(A cura di Manuel Capurro)
Il curatore che agisce con l’azione sociale di responsabilità nei confronti degli amministratori lo fa sostituendosi non agli autori dell’illecito, cioè agli amministratori, ma alla società che nei confronti degli amministratori avrebbe potuto agire. Pertanto, se gli amministratori hanno posto in essere una condotta concorrente con quella di un terzo (nel caso di specie alcuni istituti di credito che avevano abusivamente effettuato concessione di credito diretta a mantenere artificiosamente in vita una impresa decotta), quest’ultimo ben potrà rispondere nei confronti della società e, dopo la dichiarazione di fallimento, del curatore in rappresentanza della massa.
L’azione in questione, tuttavia, non è un’azione di massa, ma una azione finalizzata a tutelare un credito risarcitorio facente capo alla società fallita che non attiene a diritti o beni di natura strettamente personale ex art. 46, comma 1, n.1, legge fall. e che, quindi, rientra tra “i rapporti di diritto patrimoniale compresi nel fallimento” (art. 43, comma 1, legge fall.) oggetto di controversie nelle quali sta in giudizio il curatore in sostituzione del soggetto fallito.

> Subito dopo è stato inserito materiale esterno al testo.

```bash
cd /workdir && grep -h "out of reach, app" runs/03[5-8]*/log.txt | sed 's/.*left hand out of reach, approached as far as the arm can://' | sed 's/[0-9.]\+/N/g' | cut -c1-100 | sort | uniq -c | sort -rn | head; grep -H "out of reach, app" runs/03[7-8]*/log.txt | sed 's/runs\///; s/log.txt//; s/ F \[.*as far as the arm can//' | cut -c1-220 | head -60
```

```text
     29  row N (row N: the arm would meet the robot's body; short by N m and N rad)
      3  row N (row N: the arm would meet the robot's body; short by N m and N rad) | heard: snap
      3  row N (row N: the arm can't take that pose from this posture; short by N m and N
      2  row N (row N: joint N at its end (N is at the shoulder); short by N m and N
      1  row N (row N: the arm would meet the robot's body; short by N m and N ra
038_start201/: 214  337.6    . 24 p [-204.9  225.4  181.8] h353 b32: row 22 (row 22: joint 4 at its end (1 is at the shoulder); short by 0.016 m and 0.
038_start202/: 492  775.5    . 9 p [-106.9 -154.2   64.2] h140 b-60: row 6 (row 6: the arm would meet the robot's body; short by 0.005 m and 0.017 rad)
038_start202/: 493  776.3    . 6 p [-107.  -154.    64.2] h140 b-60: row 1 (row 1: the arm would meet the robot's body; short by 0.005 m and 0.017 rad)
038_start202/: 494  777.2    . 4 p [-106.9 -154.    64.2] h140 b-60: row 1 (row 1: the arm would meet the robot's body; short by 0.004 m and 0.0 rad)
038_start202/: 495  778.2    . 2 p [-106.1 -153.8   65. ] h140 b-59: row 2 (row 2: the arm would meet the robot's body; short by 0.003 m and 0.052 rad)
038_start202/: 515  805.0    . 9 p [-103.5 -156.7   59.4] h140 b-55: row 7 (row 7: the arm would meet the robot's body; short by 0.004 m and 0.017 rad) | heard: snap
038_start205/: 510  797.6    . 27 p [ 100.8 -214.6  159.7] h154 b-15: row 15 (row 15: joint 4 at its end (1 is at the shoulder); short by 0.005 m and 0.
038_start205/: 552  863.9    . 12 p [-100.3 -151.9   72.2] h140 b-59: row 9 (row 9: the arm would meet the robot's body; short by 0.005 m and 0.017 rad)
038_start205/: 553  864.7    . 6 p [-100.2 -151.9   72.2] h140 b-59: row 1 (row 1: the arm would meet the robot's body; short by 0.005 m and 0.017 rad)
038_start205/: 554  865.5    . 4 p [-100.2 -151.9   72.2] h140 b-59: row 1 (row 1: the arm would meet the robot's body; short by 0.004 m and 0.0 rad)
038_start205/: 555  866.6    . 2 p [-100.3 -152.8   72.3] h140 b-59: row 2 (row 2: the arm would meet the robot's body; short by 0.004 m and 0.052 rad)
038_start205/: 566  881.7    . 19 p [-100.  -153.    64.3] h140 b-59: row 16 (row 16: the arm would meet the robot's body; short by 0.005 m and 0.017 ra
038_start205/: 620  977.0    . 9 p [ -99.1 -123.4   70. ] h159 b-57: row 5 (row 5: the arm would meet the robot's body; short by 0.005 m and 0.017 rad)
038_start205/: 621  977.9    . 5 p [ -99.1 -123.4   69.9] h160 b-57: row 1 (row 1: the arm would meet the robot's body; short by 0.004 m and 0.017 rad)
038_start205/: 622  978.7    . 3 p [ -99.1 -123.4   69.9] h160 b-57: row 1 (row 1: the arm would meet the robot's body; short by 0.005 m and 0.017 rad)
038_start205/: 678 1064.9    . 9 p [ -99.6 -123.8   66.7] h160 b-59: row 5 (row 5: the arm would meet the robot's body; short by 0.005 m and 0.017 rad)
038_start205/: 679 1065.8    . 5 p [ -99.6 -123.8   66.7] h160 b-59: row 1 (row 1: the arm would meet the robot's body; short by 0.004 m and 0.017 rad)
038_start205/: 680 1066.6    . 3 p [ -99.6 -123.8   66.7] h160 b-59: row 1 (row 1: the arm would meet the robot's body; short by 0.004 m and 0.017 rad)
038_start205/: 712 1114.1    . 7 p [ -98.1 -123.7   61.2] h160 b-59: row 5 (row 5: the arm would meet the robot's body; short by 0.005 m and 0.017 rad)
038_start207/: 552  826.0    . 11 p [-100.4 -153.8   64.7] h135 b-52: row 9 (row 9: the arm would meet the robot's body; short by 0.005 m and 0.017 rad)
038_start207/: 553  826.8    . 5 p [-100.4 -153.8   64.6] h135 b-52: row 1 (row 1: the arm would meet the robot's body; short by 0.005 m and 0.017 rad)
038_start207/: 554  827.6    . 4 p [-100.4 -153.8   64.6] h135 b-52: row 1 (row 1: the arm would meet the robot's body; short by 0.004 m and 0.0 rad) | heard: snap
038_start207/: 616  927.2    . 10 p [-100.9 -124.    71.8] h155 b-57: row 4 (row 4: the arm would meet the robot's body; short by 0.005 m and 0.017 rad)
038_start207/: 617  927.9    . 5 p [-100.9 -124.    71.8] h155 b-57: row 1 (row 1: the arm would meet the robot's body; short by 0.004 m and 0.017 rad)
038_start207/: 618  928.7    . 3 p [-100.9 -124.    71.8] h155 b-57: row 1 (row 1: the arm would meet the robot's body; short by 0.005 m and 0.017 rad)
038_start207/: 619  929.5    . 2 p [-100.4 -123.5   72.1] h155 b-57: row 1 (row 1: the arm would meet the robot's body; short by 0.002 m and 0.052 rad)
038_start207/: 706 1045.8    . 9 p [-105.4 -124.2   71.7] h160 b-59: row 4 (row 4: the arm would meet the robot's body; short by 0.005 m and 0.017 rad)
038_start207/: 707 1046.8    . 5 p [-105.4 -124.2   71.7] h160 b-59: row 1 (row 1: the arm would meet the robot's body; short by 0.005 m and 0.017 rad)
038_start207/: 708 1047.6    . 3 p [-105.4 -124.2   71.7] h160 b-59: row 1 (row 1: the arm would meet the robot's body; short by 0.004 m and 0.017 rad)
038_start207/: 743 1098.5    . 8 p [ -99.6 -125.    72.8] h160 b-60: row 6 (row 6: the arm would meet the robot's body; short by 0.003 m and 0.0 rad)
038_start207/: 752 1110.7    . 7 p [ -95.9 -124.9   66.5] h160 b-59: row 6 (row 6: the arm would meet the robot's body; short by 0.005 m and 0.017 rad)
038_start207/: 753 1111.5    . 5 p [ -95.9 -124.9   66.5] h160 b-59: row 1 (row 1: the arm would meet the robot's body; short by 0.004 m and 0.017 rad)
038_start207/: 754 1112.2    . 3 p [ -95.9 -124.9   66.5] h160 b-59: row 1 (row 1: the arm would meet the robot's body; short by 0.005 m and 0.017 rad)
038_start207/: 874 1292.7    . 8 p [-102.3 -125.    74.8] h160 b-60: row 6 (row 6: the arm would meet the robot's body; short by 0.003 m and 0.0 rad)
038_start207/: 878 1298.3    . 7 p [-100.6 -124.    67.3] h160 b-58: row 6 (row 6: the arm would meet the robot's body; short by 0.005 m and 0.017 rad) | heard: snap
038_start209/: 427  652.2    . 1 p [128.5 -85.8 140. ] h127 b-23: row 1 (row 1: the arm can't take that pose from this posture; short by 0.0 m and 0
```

Si tratta, pertanto, di una domanda che il fallito avrebbe potuto proporre prima della dichiarazione di fallimento non coperta quindi dalla decisone delle S.U. della Corte di Cassazione n. 7029/2006, secondo cui il curatore fallimentare non è legittimato a proporre, nei confronti del finanziatore responsabile, l’azione da illecito aquiliano per il risarcimento dei danni causati ai creditori dall’abusiva concessione di credito diretta a mantenere artificiosamente in vita una impresa decotta, suscitando così nel mercato la falsa impressione che si tratti di impresa economicamente valida, sul presupposto, da un lato, che la funzione del curatore è quella di conservare il patrimonio del debitore, come sua garanzia generica attraverso l’esercizio delle così dette azioni di massa, dirette ad ottenere la ricostituzione del patrimonio predetto e caratterizzate dal carattere indistinto quanto ai possibili beneficiari del suo esito positivo dall’altro, che siffatta legittimazione ad agire, sostitutiva dei singoli creditori, non sussiste in presenza di azioni esercitabili individualmente, in quanto dirette ad ottenere un vantaggio esclusivo e diretto del creditore nei confronti di soggetti diversi dal fallito, come avviene mediante le azioni di cui agli artt. 2395 e 2449 c.c..
Nel caso in questione, tuttavia, la Curatela secondo il Tribunale di Prato non esercita un’azione volta a tutelare il singolo creditore, bensì un’azione fondata sul concorso delle Banche convenute nella responsabilità dell’amministratore nei confronti della società.